Testing the independence between random vectors is a fundamental problem in statistics. Distance correlation, a recently popular dependence measure, is universally consistent for testing independence against all distributions with finite moments. However, when data are subject to selection bias or collected from multiple sources or schemes, spurious dependence may arise. This creates a need for methods that can effectively utilize data from different sources and correct these biases. In this paper, we study the estimation of distance covariance and distance correlation under multiple biased sampling models, which provide a natural framework for addressing these issues. Theoretical properties, including the strong consistency and asymptotic null distributions of the distance covariance and correlation estimators, and the rate at which the test statistic diverges under sequences of alternatives approaching the null, are established. A weighted permutation procedure is proposed to determine the critical value of the independence test. Simulation studies demonstrate that our approach improves both the estimation of distance correlation and the power of the test.
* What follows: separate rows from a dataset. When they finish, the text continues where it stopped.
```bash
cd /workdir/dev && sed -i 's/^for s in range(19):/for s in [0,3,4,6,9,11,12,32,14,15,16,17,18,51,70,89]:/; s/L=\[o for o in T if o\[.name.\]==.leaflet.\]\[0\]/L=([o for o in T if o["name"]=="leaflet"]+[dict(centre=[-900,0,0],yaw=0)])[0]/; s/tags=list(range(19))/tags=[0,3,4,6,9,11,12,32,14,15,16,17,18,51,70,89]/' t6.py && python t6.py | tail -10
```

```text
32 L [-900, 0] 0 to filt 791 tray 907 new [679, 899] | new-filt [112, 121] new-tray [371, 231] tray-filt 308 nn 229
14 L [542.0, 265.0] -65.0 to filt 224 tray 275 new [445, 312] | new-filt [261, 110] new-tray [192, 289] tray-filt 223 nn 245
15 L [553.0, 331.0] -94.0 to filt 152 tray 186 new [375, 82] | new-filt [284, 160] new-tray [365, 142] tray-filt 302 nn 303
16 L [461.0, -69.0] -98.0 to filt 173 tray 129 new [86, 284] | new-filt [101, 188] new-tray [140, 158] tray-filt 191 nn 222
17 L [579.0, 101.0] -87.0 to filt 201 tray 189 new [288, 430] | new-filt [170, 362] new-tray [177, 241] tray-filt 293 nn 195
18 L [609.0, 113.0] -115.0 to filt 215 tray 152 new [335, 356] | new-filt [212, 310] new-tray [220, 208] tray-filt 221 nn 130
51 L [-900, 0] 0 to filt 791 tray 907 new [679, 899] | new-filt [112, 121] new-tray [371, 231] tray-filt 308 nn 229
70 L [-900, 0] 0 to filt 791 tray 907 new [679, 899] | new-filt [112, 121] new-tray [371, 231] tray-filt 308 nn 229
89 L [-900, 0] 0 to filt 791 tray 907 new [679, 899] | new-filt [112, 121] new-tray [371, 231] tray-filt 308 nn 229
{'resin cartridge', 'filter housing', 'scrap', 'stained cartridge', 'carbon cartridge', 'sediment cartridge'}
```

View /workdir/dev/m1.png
翻译：检验随机向量之间的独立性是统计学中的一个基本问题。距离相关性作为一种近期流行的依赖度量，对于检验具有有限矩的所有分布之间的独立性具有普适一致性。然而，当数据受到选择偏差影响或从多个来源或方案收集时，可能会产生虚假依赖关系。这就需要能够有效利用来自不同来源的数据并校正这些偏差的方法。本文研究了多偏差抽样模型下距离协方差与距离相关性的估计问题，该模型为解决这些问题提供了一个自然的框架。我们建立了距离协方差与相关性估计量的理论性质，包括其强一致性及渐近零分布，以及检验统计量在趋近于零假设的备择假设序列下的发散速率。提出了一种加权置换程序来确定独立性检验的临界值。模拟研究表明，我们的方法同时改进了距离相关性的估计和检验的功效。